In compelling narrative style Paillole details how Schmidt delivered intelligence to France right from the source of the German Cipher Office. Schmidt, whose brother Rudolf occupied one of the highest postings in the Third Reich, commander of 2nd Panzer Army in Russia, created an intelligence network between France, Poland and England, and successfully transmitted crucial details about Hitler’s strategic plans. From information about Germany’s rearmament and the reoccupation of the Rhineland, to fundamental technical intelligence about the Enigma machine, Schmidt’s contributions are key to the Allied victory in the intelligence war, despite the fact that France largely ignored his communications.

Revealed here are the most secret aspects of the ‘secret war,’ the ‘war of numbers.’ Paillole also sheds further light on the interaction of secret agents working inside the German government, bringing attention to the cooperation between the French, English and Polish agencies surrounding the challenges of decoding the Enigma machine.
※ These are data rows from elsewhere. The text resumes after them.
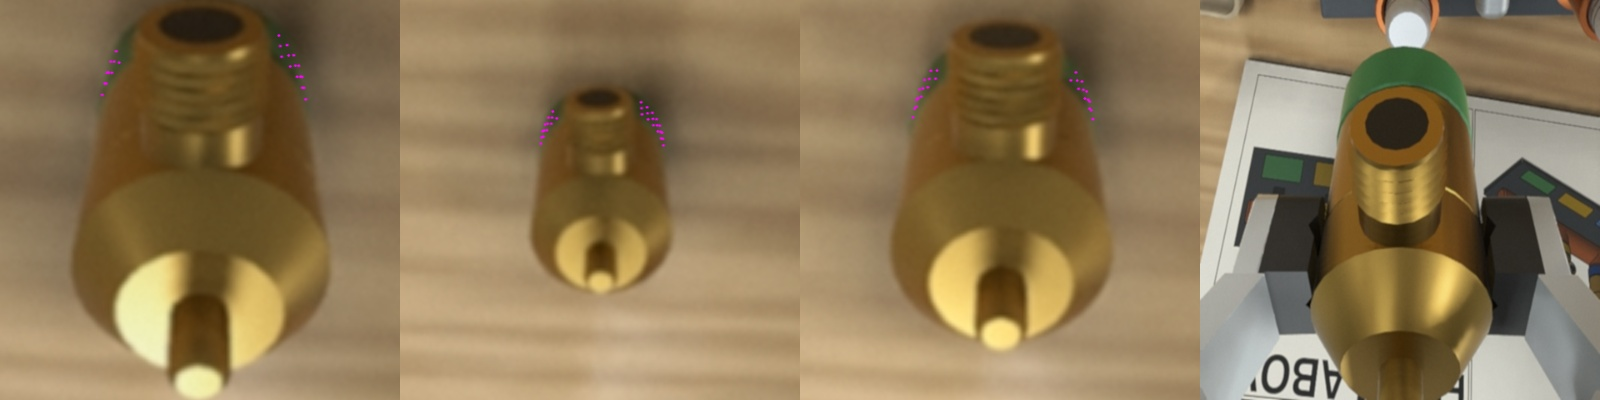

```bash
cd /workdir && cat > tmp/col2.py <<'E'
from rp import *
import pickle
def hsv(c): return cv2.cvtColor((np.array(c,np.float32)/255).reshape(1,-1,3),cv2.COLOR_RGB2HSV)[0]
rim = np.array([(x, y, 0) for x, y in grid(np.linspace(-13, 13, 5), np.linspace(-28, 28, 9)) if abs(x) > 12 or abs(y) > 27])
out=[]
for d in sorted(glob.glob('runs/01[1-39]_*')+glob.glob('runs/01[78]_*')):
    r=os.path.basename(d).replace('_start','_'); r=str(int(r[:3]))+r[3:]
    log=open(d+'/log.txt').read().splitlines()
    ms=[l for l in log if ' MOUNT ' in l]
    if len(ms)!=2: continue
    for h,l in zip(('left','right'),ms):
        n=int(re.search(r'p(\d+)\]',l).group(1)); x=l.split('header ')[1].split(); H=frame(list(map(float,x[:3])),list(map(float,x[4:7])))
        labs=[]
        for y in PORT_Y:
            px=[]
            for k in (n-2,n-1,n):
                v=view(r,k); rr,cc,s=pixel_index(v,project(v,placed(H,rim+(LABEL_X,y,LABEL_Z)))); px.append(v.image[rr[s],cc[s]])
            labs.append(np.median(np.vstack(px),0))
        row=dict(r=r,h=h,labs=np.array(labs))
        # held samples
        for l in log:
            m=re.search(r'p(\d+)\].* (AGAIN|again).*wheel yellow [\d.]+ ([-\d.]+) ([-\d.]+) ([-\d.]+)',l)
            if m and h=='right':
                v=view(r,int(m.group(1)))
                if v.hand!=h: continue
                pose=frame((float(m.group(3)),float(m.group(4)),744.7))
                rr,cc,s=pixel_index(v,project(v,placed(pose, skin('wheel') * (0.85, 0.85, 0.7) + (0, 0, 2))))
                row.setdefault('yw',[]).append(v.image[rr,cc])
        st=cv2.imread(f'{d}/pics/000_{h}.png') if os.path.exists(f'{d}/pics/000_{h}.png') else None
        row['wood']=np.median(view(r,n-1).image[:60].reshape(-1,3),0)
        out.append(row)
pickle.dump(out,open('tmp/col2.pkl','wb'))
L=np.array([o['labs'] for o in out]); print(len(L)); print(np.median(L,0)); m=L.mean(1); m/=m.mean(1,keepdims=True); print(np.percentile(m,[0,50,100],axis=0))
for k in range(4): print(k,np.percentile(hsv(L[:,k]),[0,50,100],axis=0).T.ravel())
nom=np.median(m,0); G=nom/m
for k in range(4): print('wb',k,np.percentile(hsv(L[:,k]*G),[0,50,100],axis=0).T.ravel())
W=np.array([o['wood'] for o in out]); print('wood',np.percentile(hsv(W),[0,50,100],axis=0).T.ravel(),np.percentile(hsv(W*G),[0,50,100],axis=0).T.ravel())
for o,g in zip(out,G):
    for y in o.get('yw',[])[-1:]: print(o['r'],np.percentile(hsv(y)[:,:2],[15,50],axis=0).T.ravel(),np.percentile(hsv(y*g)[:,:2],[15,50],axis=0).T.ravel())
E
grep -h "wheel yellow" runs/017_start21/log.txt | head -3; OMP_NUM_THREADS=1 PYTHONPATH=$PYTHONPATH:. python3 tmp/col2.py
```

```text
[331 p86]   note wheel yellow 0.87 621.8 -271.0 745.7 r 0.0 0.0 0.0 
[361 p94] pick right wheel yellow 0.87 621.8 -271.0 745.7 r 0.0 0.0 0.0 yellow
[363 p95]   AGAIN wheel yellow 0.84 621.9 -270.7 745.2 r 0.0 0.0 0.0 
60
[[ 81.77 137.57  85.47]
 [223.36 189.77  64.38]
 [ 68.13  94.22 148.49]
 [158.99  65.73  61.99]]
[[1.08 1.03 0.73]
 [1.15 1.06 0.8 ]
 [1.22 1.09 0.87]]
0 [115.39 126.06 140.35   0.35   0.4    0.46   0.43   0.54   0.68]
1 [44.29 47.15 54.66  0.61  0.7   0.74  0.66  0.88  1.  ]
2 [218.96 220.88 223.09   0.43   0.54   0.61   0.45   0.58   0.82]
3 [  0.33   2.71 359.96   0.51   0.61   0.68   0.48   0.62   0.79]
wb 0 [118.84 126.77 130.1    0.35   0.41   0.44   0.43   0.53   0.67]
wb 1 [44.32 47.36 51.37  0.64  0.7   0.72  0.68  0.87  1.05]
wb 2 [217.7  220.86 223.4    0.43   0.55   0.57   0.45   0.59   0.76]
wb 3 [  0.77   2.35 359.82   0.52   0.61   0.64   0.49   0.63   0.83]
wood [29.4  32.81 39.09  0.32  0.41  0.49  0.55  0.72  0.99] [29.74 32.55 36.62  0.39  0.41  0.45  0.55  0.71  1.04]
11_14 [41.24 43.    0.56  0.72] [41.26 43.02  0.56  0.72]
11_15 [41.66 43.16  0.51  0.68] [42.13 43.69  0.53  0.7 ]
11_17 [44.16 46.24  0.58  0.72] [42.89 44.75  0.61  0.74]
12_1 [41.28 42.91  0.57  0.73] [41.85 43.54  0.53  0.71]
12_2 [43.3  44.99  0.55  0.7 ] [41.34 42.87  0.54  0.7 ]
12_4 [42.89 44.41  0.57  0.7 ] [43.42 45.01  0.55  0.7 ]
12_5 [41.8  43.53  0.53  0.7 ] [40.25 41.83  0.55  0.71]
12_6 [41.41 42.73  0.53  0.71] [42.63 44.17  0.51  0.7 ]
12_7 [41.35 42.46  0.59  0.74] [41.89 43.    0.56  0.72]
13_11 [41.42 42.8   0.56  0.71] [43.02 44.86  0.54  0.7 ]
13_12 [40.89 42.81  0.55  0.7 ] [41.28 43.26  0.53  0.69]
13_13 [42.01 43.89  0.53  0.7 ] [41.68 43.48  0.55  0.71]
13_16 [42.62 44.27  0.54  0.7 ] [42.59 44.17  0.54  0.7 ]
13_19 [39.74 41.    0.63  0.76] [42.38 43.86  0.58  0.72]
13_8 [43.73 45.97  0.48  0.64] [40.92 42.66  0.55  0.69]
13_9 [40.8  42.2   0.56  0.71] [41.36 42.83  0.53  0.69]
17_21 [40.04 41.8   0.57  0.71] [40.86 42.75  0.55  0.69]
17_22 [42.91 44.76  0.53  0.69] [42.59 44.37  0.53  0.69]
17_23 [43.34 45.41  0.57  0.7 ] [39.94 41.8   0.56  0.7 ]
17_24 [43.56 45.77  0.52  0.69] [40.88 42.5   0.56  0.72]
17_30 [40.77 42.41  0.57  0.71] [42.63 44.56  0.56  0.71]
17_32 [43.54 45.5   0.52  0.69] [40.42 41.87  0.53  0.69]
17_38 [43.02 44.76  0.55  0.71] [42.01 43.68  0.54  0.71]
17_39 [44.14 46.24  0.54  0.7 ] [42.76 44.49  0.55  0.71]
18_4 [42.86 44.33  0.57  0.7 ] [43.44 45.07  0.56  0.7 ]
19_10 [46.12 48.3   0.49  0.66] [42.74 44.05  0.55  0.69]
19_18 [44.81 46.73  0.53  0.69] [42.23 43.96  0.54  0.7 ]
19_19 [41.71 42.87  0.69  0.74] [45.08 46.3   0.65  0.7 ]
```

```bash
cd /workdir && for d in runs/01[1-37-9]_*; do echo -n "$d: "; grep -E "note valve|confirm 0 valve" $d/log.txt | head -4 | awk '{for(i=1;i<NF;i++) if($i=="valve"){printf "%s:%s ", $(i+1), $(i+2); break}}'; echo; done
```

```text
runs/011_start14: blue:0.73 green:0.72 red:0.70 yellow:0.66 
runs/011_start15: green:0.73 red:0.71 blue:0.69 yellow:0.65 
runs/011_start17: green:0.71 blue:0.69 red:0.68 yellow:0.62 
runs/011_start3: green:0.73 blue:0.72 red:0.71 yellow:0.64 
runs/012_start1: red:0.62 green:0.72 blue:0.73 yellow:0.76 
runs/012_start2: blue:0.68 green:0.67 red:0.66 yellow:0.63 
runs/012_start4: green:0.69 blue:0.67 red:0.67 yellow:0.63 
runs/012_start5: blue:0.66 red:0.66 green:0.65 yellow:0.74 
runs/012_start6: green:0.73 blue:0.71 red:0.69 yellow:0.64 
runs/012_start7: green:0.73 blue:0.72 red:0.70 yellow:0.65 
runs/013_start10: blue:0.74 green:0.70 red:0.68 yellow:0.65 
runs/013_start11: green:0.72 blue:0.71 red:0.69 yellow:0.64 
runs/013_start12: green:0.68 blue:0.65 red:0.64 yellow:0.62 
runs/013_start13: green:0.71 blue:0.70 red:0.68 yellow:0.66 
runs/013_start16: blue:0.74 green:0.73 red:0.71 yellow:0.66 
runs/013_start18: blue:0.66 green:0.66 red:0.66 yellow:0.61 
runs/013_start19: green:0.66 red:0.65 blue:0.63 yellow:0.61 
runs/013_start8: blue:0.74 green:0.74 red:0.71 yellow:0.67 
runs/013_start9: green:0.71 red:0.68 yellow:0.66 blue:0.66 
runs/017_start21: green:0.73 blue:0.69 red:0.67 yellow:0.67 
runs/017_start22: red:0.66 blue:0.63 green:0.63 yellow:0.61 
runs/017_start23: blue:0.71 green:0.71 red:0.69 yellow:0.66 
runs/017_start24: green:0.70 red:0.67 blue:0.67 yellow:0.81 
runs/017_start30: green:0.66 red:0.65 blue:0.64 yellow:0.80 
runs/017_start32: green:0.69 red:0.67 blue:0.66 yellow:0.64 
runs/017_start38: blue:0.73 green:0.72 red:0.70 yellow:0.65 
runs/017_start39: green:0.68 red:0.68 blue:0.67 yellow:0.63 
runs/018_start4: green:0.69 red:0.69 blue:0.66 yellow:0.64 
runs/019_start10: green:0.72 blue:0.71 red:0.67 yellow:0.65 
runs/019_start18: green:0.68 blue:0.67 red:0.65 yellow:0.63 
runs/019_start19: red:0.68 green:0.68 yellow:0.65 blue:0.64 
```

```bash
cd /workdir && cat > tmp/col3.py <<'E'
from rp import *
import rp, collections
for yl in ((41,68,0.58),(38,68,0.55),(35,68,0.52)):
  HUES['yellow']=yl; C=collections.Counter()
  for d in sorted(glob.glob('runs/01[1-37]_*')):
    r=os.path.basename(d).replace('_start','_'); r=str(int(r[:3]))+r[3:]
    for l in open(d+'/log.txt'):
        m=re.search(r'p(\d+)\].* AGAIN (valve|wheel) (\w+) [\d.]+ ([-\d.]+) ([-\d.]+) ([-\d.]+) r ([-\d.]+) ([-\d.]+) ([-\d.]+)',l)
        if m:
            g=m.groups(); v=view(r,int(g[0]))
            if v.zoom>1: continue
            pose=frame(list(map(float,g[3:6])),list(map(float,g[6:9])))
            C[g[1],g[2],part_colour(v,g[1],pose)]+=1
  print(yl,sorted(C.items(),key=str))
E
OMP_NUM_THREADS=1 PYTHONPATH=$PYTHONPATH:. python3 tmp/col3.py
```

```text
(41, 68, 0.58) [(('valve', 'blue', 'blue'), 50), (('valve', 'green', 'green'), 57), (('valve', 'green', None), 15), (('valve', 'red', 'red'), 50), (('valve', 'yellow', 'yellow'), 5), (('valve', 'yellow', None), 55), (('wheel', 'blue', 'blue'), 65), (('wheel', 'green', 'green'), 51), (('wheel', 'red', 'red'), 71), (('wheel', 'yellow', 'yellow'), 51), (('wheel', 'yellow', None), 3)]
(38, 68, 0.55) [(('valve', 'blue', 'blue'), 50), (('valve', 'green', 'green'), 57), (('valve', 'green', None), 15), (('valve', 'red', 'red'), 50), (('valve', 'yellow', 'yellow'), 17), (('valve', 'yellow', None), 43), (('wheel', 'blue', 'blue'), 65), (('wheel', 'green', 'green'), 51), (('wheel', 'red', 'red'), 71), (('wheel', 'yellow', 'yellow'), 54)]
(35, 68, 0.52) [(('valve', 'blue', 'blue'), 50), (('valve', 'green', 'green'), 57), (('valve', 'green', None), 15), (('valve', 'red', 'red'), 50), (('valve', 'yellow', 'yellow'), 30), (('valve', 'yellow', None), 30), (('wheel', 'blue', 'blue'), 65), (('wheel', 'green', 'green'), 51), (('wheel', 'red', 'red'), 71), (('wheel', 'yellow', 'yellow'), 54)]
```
We learn the innermost details of the roles that men such as Gustave Bertrand, Rudolphe Lemoine, and Richard Sorge played in this dramatic history and ultimately the pivotal role that Bletchley’s Alan Turing was able to perform as a result.

Paillole brings renewed focus onto one of the most important espionage affairs of the war, revealing new aspects of the participation of Enigma during the decisive phases of the Second World War: the Battle of France, the Battle of Britain, the Battle of the Atlantic, the Battle of Libya and the Battle of Normandy.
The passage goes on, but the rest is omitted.